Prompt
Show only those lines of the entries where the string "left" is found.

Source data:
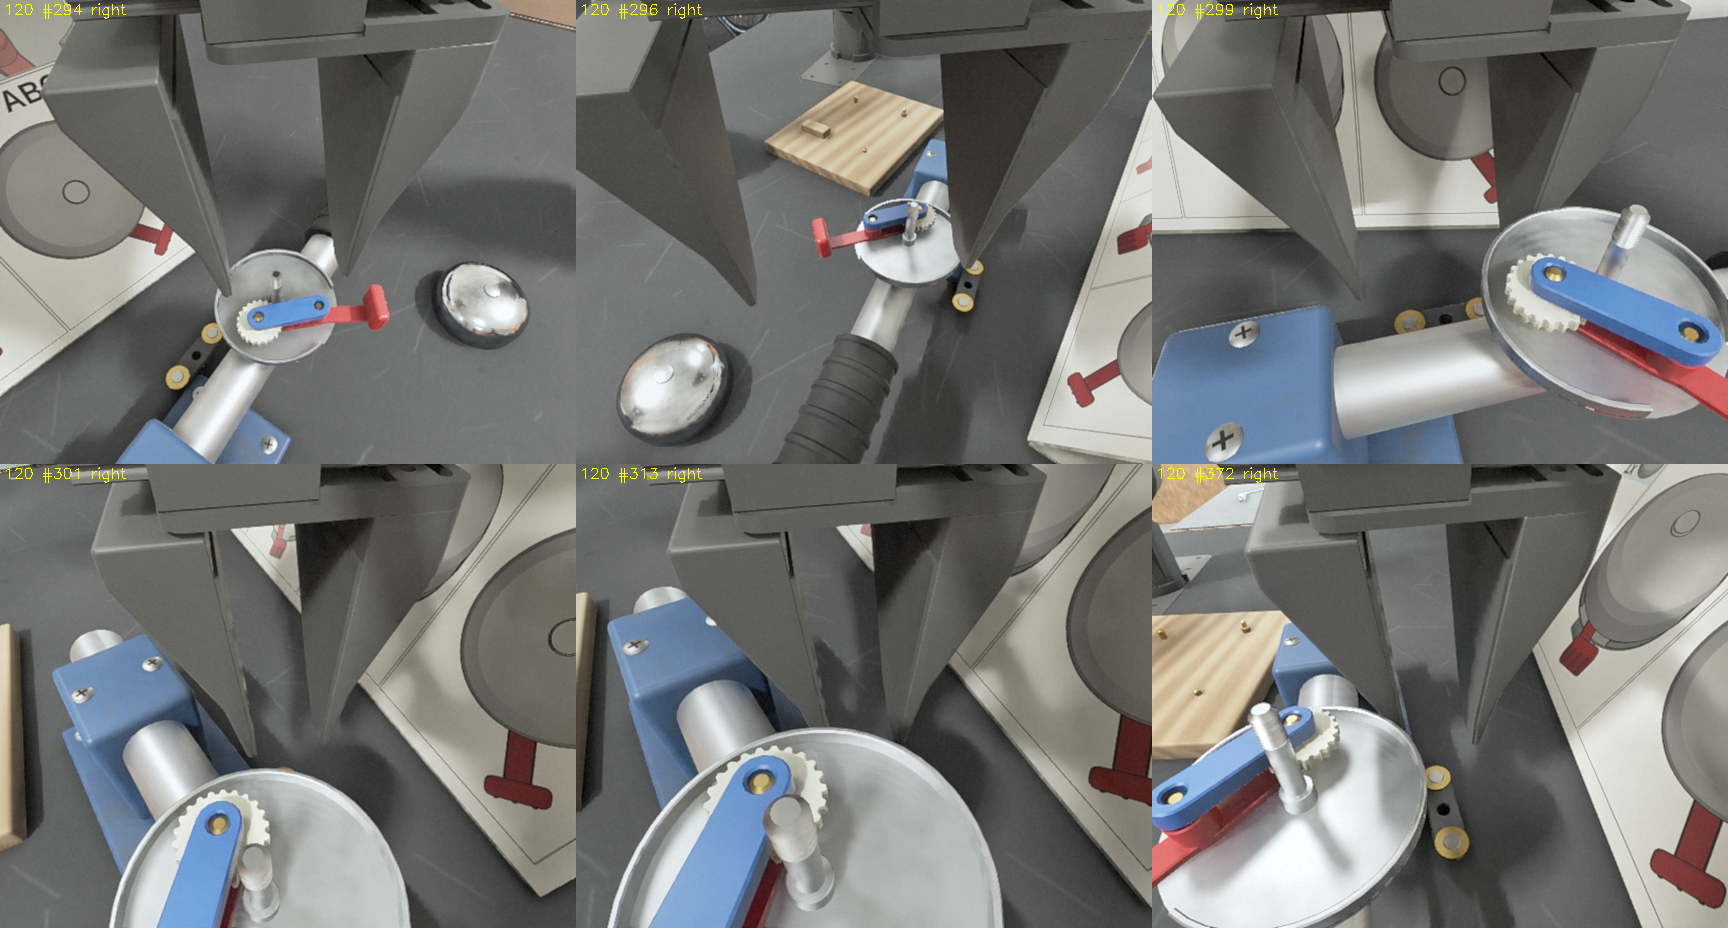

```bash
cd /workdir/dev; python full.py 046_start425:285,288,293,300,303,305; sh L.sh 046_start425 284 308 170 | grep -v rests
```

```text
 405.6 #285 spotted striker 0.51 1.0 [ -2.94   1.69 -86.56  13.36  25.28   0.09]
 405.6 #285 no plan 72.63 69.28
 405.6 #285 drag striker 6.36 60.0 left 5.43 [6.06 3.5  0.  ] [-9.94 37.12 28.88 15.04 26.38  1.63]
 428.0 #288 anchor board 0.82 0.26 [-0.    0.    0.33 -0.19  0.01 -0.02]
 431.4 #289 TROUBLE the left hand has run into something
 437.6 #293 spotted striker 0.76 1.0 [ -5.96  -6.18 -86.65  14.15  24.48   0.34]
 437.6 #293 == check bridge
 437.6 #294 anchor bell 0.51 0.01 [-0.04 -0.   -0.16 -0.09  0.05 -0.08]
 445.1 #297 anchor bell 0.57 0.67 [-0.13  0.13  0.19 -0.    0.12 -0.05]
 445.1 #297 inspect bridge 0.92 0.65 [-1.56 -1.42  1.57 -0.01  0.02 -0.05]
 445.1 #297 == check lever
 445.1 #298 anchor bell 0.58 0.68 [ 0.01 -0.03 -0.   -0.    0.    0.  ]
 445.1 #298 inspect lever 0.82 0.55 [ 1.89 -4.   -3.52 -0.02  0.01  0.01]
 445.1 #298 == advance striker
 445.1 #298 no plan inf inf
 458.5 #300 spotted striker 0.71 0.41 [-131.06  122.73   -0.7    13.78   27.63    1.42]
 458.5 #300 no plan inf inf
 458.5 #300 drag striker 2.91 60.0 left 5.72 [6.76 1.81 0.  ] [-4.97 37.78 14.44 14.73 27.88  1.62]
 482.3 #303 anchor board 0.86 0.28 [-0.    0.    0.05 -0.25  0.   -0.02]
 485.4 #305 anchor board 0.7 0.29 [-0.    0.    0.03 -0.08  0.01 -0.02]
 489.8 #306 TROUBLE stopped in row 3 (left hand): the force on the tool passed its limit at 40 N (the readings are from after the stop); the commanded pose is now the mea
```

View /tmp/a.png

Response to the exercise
 405.6 #285 drag striker 6.36 60.0 left 5.43 [6.06 3.5  0.  ] [-9.94 37.12 28.88 15.04 26.38  1.63]
 431.4 #289 TROUBLE the left hand has run into something
 458.5 #300 drag striker 2.91 60.0 left 5.72 [6.76 1.81 0.  ] [-4.97 37.78 14.44 14.73 27.88  1.62]
 489.8 #306 TROUBLE stopped in row 3 (left hand): the force on the tool passed its limit at 40 N (the readings are from after the stop); the commanded pose is now the mea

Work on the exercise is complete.